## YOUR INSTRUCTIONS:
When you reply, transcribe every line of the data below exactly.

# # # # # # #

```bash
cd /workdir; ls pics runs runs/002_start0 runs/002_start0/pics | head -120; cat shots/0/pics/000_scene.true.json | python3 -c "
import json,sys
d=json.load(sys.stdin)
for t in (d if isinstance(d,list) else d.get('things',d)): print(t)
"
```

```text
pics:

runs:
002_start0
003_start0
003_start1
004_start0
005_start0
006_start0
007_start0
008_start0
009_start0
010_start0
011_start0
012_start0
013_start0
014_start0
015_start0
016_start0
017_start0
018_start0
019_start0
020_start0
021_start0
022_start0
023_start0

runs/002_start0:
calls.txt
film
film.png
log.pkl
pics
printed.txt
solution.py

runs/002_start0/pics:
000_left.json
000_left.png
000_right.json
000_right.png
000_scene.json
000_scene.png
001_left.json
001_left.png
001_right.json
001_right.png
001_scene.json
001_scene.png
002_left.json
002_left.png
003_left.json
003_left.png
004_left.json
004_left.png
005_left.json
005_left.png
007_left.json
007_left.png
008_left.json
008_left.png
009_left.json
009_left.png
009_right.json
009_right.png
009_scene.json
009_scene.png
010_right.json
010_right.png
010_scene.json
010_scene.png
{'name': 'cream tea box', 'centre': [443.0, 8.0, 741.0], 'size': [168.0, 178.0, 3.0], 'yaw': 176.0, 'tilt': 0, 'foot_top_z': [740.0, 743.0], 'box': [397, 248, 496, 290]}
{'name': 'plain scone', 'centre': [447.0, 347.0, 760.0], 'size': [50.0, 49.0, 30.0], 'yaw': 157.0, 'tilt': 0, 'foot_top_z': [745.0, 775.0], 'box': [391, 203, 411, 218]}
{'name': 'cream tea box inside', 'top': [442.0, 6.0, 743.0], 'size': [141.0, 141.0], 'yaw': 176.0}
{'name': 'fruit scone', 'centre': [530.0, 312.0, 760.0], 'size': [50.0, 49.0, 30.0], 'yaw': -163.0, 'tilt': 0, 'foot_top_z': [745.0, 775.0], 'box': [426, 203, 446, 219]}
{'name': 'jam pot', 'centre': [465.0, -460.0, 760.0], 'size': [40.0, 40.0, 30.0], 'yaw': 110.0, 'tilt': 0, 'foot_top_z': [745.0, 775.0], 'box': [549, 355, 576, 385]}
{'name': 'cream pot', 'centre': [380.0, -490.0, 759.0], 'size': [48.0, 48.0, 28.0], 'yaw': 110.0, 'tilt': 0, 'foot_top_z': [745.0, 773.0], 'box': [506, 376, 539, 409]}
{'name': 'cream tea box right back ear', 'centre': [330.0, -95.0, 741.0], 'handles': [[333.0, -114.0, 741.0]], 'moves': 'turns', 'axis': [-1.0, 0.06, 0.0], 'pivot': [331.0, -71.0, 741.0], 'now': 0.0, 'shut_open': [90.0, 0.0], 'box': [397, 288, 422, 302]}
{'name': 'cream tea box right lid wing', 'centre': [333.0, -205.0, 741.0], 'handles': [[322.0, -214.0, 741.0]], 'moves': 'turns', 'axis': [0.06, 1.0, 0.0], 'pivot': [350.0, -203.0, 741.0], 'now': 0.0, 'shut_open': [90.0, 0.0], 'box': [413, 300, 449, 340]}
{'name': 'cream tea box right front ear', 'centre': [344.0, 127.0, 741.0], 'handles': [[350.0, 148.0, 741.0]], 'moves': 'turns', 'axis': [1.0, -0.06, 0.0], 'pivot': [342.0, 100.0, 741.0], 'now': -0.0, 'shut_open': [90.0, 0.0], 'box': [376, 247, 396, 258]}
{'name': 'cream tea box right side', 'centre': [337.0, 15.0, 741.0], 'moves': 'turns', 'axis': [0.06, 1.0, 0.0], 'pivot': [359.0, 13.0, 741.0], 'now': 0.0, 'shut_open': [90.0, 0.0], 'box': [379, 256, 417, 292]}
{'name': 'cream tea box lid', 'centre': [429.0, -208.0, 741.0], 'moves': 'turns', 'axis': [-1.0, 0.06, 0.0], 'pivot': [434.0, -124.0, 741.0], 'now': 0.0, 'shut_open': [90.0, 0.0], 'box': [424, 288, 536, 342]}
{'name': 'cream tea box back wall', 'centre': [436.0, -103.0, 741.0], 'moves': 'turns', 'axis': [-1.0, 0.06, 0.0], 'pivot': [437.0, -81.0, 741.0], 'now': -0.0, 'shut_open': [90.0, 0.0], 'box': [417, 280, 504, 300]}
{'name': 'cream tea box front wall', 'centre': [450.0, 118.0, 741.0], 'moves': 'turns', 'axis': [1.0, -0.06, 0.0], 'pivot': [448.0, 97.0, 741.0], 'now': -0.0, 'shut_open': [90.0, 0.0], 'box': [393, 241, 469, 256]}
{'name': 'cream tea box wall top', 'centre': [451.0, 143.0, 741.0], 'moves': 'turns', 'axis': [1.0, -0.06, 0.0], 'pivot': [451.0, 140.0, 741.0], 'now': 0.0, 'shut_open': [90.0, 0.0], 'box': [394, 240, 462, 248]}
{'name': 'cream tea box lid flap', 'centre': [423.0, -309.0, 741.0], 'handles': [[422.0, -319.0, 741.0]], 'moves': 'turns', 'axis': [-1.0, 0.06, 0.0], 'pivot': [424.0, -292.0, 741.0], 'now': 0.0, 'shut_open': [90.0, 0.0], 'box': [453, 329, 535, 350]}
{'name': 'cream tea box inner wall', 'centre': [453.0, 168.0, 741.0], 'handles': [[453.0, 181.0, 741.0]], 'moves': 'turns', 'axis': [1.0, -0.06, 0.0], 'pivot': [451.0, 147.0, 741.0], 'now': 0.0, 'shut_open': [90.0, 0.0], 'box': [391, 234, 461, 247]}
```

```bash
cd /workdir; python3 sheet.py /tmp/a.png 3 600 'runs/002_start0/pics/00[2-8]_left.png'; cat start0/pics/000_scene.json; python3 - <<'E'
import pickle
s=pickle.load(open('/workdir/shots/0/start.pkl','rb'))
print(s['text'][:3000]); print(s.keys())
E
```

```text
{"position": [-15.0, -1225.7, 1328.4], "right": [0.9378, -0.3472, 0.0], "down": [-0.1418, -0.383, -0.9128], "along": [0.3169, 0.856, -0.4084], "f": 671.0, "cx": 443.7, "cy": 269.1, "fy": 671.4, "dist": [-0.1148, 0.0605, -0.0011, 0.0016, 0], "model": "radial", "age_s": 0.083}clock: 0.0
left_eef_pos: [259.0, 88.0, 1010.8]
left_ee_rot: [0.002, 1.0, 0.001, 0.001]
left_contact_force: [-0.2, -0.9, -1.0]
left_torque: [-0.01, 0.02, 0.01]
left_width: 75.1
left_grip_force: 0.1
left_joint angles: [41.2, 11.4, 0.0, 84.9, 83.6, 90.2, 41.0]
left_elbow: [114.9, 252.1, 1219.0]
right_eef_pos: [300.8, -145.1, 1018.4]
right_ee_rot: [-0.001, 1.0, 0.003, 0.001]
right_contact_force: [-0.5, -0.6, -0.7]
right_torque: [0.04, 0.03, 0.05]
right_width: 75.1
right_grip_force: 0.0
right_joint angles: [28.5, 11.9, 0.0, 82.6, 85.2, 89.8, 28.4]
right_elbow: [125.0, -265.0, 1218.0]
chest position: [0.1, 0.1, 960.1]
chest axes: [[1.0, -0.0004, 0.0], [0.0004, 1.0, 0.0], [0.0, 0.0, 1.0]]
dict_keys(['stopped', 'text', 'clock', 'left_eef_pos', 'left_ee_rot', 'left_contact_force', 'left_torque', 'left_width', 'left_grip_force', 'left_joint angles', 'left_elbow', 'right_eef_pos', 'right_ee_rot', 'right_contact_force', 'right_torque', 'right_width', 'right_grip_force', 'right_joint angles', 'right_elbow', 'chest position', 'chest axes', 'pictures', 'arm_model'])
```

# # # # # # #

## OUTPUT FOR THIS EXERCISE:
```bash
cd /workdir; ls pics runs runs/002_start0 runs/002_start0/pics | head -120; cat shots/0/pics/000_scene.true.json | python3 -c "
import json,sys
d=json.load(sys.stdin)
for t in (d if isinstance(d,list) else d.get('things',d)): print(t)
"
```

```text
pics:

runs:
002_start0
003_start0
003_start1
004_start0
005_start0
006_start0
007_start0
008_start0
009_start0
010_start0
011_start0
012_start0
013_start0
014_start0
015_start0
016_start0
017_start0
018_start0
019_start0
020_start0
021_start0
022_start0
023_start0

runs/002_start0:
calls.txt
film
film.png
log.pkl
pics
printed.txt
solution.py

runs/002_start0/pics:
000_left.json
000_left.png
000_right.json
000_right.png
000_scene.json
000_scene.png
001_left.json
001_left.png
001_right.json
001_right.png
001_scene.json
001_scene.png
002_left.json
002_left.png
003_left.json
003_left.png
004_left.json
004_left.png
005_left.json
005_left.png
007_left.json
007_left.png
008_left.json
008_left.png
009_left.json
009_left.png
009_right.json
009_right.png
009_scene.json
009_scene.png
010_right.json
010_right.png
010_scene.json
010_scene.png
{'name': 'cream tea box', 'centre': [443.0, 8.0, 741.0], 'size': [168.0, 178.0, 3.0], 'yaw': 176.0, 'tilt': 0, 'foot_top_z': [740.0, 743.0], 'box': [397, 248, 496, 290]}
{'name': 'plain scone', 'centre': [447.0, 347.0, 760.0], 'size': [50.0, 49.0, 30.0], 'yaw': 157.0, 'tilt': 0, 'foot_top_z': [745.0, 775.0], 'box': [391, 203, 411, 218]}
{'name': 'cream tea box inside', 'top': [442.0, 6.0, 743.0], 'size': [141.0, 141.0], 'yaw': 176.0}
{'name': 'fruit scone', 'centre': [530.0, 312.0, 760.0], 'size': [50.0, 49.0, 30.0], 'yaw': -163.0, 'tilt': 0, 'foot_top_z': [745.0, 775.0], 'box': [426, 203, 446, 219]}
{'name': 'jam pot', 'centre': [465.0, -460.0, 760.0], 'size': [40.0, 40.0, 30.0], 'yaw': 110.0, 'tilt': 0, 'foot_top_z': [745.0, 775.0], 'box': [549, 355, 576, 385]}
{'name': 'cream pot', 'centre': [380.0, -490.0, 759.0], 'size': [48.0, 48.0, 28.0], 'yaw': 110.0, 'tilt': 0, 'foot_top_z': [745.0, 773.0], 'box': [506, 376, 539, 409]}
{'name': 'cream tea box right back ear', 'centre': [330.0, -95.0, 741.0], 'handles': [[333.0, -114.0, 741.0]], 'moves': 'turns', 'axis': [-1.0, 0.06, 0.0], 'pivot': [331.0, -71.0, 741.0], 'now': 0.0, 'shut_open': [90.0, 0.0], 'box': [397, 288, 422, 302]}
{'name': 'cream tea box right lid wing', 'centre': [333.0, -205.0, 741.0], 'handles': [[322.0, -214.0, 741.0]], 'moves': 'turns', 'axis': [0.06, 1.0, 0.0], 'pivot': [350.0, -203.0, 741.0], 'now': 0.0, 'shut_open': [90.0, 0.0], 'box': [413, 300, 449, 340]}
{'name': 'cream tea box right front ear', 'centre': [344.0, 127.0, 741.0], 'handles': [[350.0, 148.0, 741.0]], 'moves': 'turns', 'axis': [1.0, -0.06, 0.0], 'pivot': [342.0, 100.0, 741.0], 'now': -0.0, 'shut_open': [90.0, 0.0], 'box': [376, 247, 396, 258]}
{'name': 'cream tea box right side', 'centre': [337.0, 15.0, 741.0], 'moves': 'turns', 'axis': [0.06, 1.0, 0.0], 'pivot': [359.0, 13.0, 741.0], 'now': 0.0, 'shut_open': [90.0, 0.0], 'box': [379, 256, 417, 292]}
{'name': 'cream tea box lid', 'centre': [429.0, -208.0, 741.0], 'moves': 'turns', 'axis': [-1.0, 0.06, 0.0], 'pivot': [434.0, -124.0, 741.0], 'now': 0.0, 'shut_open': [90.0, 0.0], 'box': [424, 288, 536, 342]}
{'name': 'cream tea box back wall', 'centre': [436.0, -103.0, 741.0], 'moves': 'turns', 'axis': [-1.0, 0.06, 0.0], 'pivot': [437.0, -81.0, 741.0], 'now': -0.0, 'shut_open': [90.0, 0.0], 'box': [417, 280, 504, 300]}
{'name': 'cream tea box front wall', 'centre': [450.0, 118.0, 741.0], 'moves': 'turns', 'axis': [1.0, -0.06, 0.0], 'pivot': [448.0, 97.0, 741.0], 'now': -0.0, 'shut_open': [90.0, 0.0], 'box': [393, 241, 469, 256]}
{'name': 'cream tea box wall top', 'centre': [451.0, 143.0, 741.0], 'moves': 'turns', 'axis': [1.0, -0.06, 0.0], 'pivot': [451.0, 140.0, 741.0], 'now': 0.0, 'shut_open': [90.0, 0.0], 'box': [394, 240, 462, 248]}
{'name': 'cream tea box lid flap', 'centre': [423.0, -309.0, 741.0], 'handles': [[422.0, -319.0, 741.0]], 'moves': 'turns', 'axis': [-1.0, 0.06, 0.0], 'pivot': [424.0, -292.0, 741.0], 'now': 0.0, 'shut_open': [90.0, 0.0], 'box': [453, 329, 535, 350]}
{'name': 'cream tea box inner wall', 'centre': [453.0, 168.0, 741.0], 'handles': [[453.0, 181.0, 741.0]], 'moves': 'turns', 'axis': [1.0, -0.06, 0.0], 'pivot': [451.0, 147.0, 741.0], 'now': 0.0, 'shut_open': [90.0, 0.0], 'box': [391, 234, 461, 247]}
```

```bash
cd /workdir; python3 sheet.py /tmp/a.png 3 600 'runs/002_start0/pics/00[2-8]_left.png'; cat start0/pics/000_scene.json; python3 - <<'E'
import pickle
s=pickle.load(open('/workdir/shots/0/start.pkl','rb'))
print(s['text'][:3000]); print(s.keys())
E
```

```text
{"position": [-15.0, -1225.7, 1328.4], "right": [0.9378, -0.3472, 0.0], "down": [-0.1418, -0.383, -0.9128], "along": [0.3169, 0.856, -0.4084], "f": 671.0, "cx": 443.7, "cy": 269.1, "fy": 671.4, "dist": [-0.1148, 0.0605, -0.0011, 0.0016, 0], "model": "radial", "age_s": 0.083}clock: 0.0
left_eef_pos: [259.0, 88.0, 1010.8]
left_ee_rot: [0.002, 1.0, 0.001, 0.001]
left_contact_force: [-0.2, -0.9, -1.0]
left_torque: [-0.01, 0.02, 0.01]
left_width: 75.1
left_grip_force: 0.1
left_joint angles: [41.2, 11.4, 0.0, 84.9, 83.6, 90.2, 41.0]
left_elbow: [114.9, 252.1, 1219.0]
right_eef_pos: [300.8, -145.1, 1018.4]
right_ee_rot: [-0.001, 1.0, 0.003, 0.001]
right_contact_force: [-0.5, -0.6, -0.7]
right_torque: [0.04, 0.03, 0.05]
right_width: 75.1
right_grip_force: 0.0
right_joint angles: [28.5, 11.9, 0.0, 82.6, 85.2, 89.8, 28.4]
right_elbow: [125.0, -265.0, 1218.0]
chest position: [0.1, 0.1, 960.1]
chest axes: [[1.0, -0.0004, 0.0], [0.0004, 1.0, 0.0], [0.0, 0.0, 1.0]]
dict_keys(['stopped', 'text', 'clock', 'left_eef_pos', 'left_ee_rot', 'left_contact_force', 'left_torque', 'left_width', 'left_grip_force', 'left_joint angles', 'left_elbow', 'right_eef_pos', 'right_ee_rot', 'right_contact_force', 'right_torque', 'right_width', 'right_grip_force', 'right_joint angles', 'right_elbow', 'chest position', 'chest axes', 'pictures', 'arm_model'])
```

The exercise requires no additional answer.